1338 Filbert: Fence
San Francisco Historic Landmark #232 is comprised of four dilapidated Russian Hill cottages built in 1907 and currently hidden behind a plywood fence at 1338 Filbert Street. And as a “plugged-in” tipster notes, “[l]ooks like the current owner is selling it because using it as a tear-down isn’t possible” (at least not any more).
1338 Filbert: Cottage
The owner of the cottages “filed an application for demolition and was planning for new residential construction in their place” in 2001. Prior to any demolition or development, however, a “community-based preservation group” with the support of the “Russian Hill Neighbors and Telegraph Hill Dwellers” successfully lobbied the Board of Supervisors to designate the cottages a San Francisco Historic Landmark in 2003.
And while the aforementioned groups were all quite eager to help protect this cultural landmark, we’re guessing they’re not going to be quite so eager to help fund any part of the landmark’s desperately needed renovation and rehabilitation.

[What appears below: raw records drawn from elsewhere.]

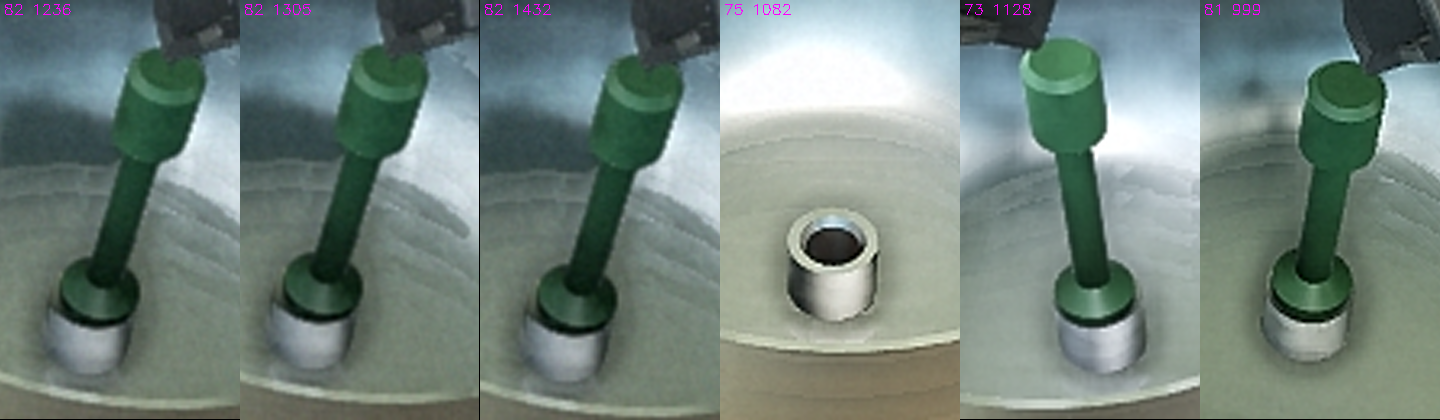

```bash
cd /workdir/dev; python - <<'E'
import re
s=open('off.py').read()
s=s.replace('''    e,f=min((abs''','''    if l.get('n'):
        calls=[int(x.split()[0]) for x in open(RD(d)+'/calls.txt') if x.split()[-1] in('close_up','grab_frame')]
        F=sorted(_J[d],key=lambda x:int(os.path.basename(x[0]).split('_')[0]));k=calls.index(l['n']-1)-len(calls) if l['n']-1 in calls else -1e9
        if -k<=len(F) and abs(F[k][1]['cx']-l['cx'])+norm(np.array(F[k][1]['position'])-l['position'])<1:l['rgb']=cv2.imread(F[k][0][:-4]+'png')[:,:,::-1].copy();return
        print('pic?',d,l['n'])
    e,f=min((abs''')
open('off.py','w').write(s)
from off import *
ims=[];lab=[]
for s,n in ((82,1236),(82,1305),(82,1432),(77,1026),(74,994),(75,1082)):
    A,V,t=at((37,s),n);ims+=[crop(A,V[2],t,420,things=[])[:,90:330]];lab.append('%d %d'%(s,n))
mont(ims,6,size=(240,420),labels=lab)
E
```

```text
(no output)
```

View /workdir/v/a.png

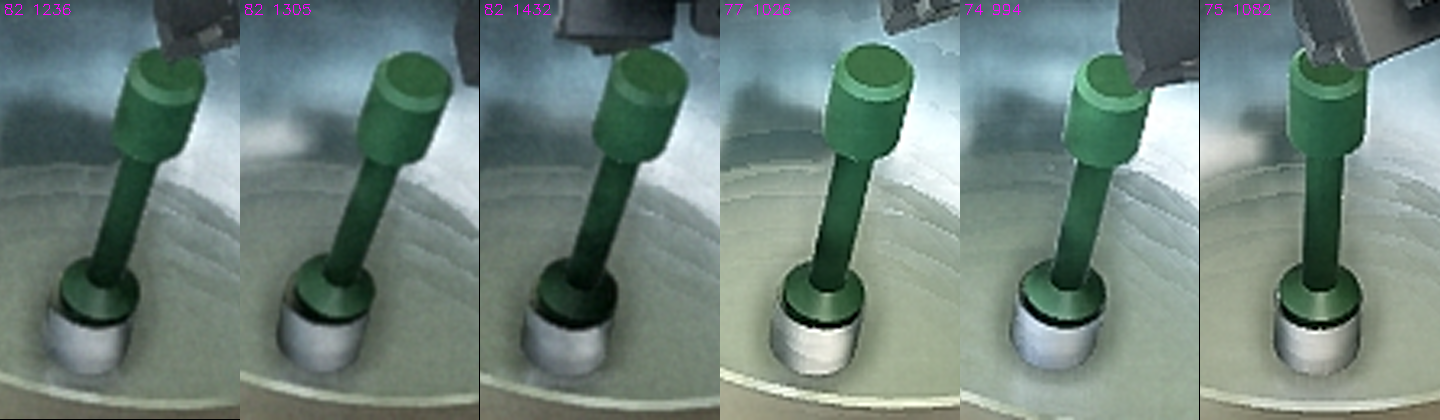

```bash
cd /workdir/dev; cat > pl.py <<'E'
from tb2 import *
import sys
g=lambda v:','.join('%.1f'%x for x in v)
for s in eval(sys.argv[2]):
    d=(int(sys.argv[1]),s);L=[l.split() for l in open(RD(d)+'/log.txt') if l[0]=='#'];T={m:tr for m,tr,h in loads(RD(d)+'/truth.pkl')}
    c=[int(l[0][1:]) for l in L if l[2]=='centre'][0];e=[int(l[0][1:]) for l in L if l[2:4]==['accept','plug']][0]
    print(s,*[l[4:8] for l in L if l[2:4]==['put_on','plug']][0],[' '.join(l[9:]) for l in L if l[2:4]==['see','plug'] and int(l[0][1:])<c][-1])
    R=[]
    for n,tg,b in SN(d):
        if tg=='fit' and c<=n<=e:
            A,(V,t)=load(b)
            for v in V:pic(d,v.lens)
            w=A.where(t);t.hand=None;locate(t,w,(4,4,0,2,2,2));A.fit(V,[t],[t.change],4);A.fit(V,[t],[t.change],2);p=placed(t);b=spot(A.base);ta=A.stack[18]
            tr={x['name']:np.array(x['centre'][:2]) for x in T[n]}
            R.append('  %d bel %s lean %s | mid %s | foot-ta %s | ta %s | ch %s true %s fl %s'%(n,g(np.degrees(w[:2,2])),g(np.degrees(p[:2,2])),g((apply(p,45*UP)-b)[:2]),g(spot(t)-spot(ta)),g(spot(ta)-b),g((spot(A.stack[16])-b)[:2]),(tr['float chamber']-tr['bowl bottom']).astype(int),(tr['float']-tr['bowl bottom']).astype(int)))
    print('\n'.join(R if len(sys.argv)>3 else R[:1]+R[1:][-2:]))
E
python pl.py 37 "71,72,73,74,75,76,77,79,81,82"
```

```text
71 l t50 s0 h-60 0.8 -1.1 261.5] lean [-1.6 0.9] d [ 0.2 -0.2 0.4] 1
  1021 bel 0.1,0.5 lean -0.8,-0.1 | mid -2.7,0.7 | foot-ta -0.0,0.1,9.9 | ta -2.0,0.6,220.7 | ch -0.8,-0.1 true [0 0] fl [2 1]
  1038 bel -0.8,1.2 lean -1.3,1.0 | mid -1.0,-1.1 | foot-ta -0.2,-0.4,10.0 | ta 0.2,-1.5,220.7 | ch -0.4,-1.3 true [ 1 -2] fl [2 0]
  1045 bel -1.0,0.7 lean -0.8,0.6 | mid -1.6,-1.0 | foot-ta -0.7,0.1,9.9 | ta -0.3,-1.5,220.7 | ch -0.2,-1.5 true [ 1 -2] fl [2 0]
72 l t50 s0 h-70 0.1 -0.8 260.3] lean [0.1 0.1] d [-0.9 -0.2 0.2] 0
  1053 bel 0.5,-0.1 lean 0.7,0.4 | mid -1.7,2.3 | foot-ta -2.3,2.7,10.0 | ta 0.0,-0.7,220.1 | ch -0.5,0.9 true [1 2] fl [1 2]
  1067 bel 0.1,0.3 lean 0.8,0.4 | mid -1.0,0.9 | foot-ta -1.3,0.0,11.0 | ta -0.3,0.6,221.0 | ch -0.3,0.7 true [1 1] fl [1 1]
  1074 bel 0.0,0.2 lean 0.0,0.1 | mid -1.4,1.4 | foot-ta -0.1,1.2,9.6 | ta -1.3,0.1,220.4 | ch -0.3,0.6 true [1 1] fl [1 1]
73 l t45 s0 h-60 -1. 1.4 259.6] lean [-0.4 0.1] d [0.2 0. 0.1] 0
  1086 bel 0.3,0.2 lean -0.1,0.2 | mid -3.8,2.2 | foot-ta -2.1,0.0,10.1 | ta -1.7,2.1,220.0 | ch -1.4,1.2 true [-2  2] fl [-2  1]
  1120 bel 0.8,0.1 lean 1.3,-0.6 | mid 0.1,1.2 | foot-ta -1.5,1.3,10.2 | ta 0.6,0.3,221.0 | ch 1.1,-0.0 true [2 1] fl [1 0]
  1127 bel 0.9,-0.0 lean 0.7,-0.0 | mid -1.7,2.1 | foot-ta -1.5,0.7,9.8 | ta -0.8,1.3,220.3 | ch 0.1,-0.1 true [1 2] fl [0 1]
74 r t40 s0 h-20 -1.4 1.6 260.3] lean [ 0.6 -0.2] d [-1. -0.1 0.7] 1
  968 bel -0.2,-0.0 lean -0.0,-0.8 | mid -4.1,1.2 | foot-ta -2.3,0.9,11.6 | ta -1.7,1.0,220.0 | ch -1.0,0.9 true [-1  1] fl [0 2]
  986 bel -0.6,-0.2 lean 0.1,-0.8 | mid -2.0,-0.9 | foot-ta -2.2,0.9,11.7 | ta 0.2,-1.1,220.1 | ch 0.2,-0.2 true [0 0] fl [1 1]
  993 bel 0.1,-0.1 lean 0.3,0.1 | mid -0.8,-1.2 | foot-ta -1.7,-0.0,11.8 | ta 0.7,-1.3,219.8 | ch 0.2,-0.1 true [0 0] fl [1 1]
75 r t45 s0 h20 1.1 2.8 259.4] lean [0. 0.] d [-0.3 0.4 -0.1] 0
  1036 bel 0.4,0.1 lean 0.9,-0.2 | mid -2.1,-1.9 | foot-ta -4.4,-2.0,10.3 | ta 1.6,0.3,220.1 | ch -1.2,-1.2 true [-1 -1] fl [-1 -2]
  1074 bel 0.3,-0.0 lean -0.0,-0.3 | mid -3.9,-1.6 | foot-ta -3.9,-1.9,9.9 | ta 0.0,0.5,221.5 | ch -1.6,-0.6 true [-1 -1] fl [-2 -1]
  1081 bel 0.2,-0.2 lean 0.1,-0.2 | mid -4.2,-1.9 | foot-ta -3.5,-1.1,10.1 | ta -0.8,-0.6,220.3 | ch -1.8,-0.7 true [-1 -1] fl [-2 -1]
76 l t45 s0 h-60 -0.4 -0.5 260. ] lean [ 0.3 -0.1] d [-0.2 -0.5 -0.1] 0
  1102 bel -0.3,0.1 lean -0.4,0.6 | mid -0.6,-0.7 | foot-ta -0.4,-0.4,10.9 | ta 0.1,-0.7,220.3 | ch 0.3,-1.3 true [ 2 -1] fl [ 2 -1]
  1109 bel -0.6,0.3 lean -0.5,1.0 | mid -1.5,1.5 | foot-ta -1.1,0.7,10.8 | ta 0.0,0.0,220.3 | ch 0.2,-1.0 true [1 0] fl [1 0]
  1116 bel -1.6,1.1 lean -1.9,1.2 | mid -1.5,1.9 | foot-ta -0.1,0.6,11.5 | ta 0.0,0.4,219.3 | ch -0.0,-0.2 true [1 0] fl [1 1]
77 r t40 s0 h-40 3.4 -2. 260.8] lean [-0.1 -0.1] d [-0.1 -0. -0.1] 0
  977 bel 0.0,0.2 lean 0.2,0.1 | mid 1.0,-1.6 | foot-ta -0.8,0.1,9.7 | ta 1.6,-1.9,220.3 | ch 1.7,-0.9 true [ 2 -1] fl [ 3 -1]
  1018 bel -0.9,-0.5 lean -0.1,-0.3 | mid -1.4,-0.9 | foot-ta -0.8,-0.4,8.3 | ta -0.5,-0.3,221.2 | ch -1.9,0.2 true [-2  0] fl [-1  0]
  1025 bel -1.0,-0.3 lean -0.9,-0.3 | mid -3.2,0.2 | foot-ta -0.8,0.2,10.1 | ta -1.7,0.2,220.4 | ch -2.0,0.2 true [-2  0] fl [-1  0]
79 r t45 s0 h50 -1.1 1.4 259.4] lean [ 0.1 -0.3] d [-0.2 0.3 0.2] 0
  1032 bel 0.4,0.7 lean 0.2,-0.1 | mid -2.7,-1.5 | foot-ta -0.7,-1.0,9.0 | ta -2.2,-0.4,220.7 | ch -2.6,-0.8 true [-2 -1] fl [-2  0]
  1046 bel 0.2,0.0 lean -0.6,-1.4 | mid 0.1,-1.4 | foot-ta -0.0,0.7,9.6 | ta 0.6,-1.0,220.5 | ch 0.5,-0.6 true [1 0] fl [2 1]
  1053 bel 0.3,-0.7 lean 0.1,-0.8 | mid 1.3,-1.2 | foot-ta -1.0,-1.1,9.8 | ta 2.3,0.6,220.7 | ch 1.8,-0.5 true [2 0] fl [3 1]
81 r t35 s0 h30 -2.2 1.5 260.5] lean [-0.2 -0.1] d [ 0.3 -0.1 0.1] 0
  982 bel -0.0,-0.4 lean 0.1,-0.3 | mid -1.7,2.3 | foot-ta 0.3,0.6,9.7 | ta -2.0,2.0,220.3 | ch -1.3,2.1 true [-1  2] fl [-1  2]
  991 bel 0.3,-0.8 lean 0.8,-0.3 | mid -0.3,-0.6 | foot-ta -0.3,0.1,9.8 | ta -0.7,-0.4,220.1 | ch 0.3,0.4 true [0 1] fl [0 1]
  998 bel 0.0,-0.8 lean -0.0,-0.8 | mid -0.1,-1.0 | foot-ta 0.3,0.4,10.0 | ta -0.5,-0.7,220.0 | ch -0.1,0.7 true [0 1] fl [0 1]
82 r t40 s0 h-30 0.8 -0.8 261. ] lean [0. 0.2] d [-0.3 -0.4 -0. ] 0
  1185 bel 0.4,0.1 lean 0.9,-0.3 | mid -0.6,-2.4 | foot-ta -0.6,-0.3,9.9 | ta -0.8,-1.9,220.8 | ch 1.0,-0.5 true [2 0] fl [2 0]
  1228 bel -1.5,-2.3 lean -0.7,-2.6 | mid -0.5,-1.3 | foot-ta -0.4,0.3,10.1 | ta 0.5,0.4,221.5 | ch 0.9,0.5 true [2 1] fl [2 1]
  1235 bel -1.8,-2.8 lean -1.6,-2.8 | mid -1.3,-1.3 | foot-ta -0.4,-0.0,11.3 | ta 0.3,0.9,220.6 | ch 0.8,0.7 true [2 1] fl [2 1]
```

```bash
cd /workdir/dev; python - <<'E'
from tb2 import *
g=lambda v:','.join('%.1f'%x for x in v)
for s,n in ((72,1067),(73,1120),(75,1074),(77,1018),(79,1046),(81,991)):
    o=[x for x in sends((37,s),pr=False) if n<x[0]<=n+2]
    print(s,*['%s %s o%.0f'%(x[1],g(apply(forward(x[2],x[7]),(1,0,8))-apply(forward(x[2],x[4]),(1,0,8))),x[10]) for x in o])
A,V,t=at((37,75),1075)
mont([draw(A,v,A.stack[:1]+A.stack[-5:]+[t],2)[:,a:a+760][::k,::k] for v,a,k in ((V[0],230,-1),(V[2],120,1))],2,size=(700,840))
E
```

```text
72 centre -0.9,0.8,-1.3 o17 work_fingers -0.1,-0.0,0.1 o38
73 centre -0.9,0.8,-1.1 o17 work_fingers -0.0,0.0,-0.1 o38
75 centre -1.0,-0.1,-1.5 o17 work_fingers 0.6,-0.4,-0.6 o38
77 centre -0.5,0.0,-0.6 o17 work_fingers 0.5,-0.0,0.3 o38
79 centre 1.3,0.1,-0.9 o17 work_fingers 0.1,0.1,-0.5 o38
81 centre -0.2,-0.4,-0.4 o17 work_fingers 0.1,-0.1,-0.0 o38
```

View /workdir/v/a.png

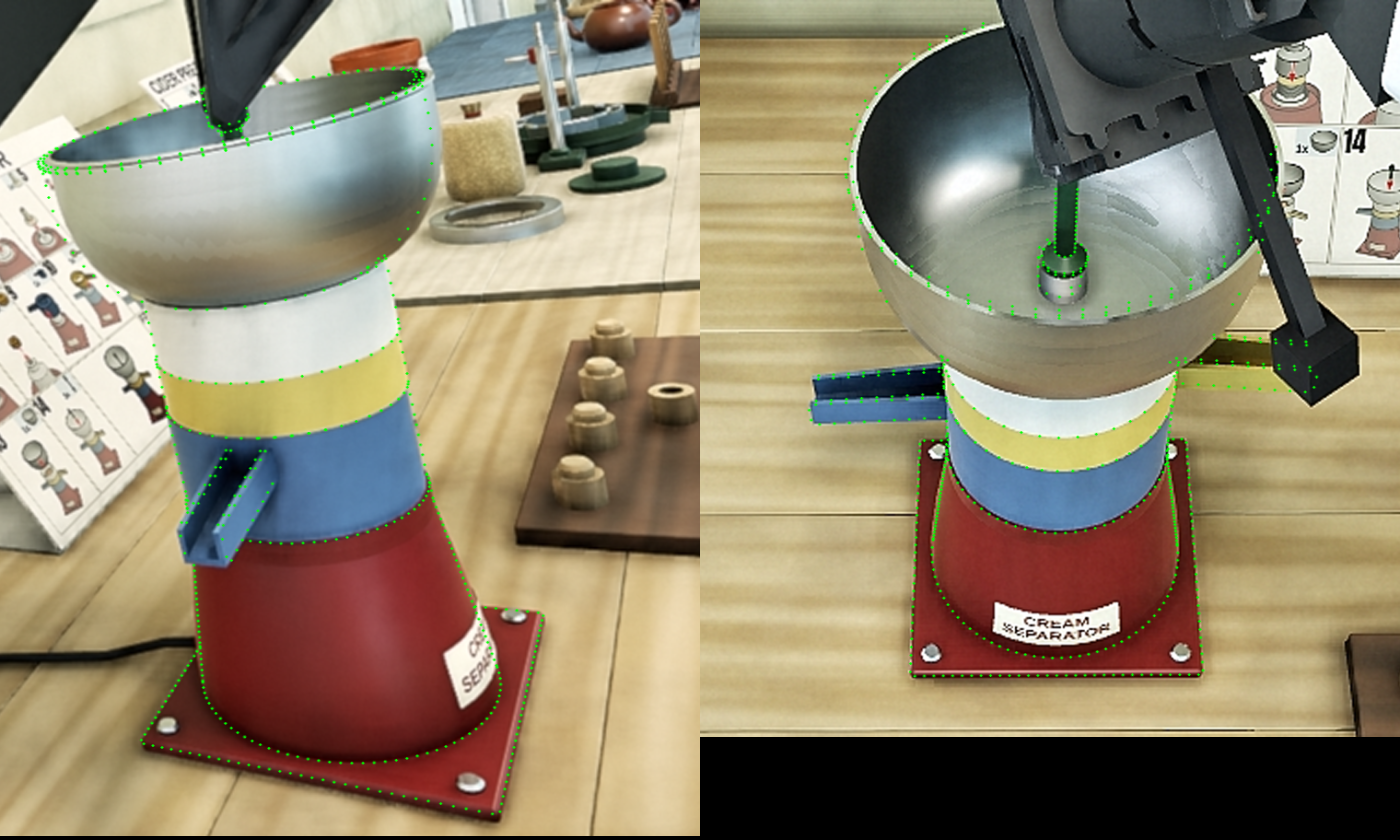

∙ Listing: 1338 Filbert Street #1 (2/2) – $840,000 [MLS]
∙ Listing: 1338 Filbert Street #2 (2/2) – $635,000 [MLS]
∙ Listing: 1338 Filbert Street #3 (2/2) – $525,000 [MLS]
∙ Listing: 1338 Filbert Street #4 (2/2) – $600,000 [MLS]
San Francisco Landmark 232: 1338 Filbert Cottages [noehill.com]
San Francisco Architectural Heritage Newsletter: Jan/Feb 2003 [sfheritage.org]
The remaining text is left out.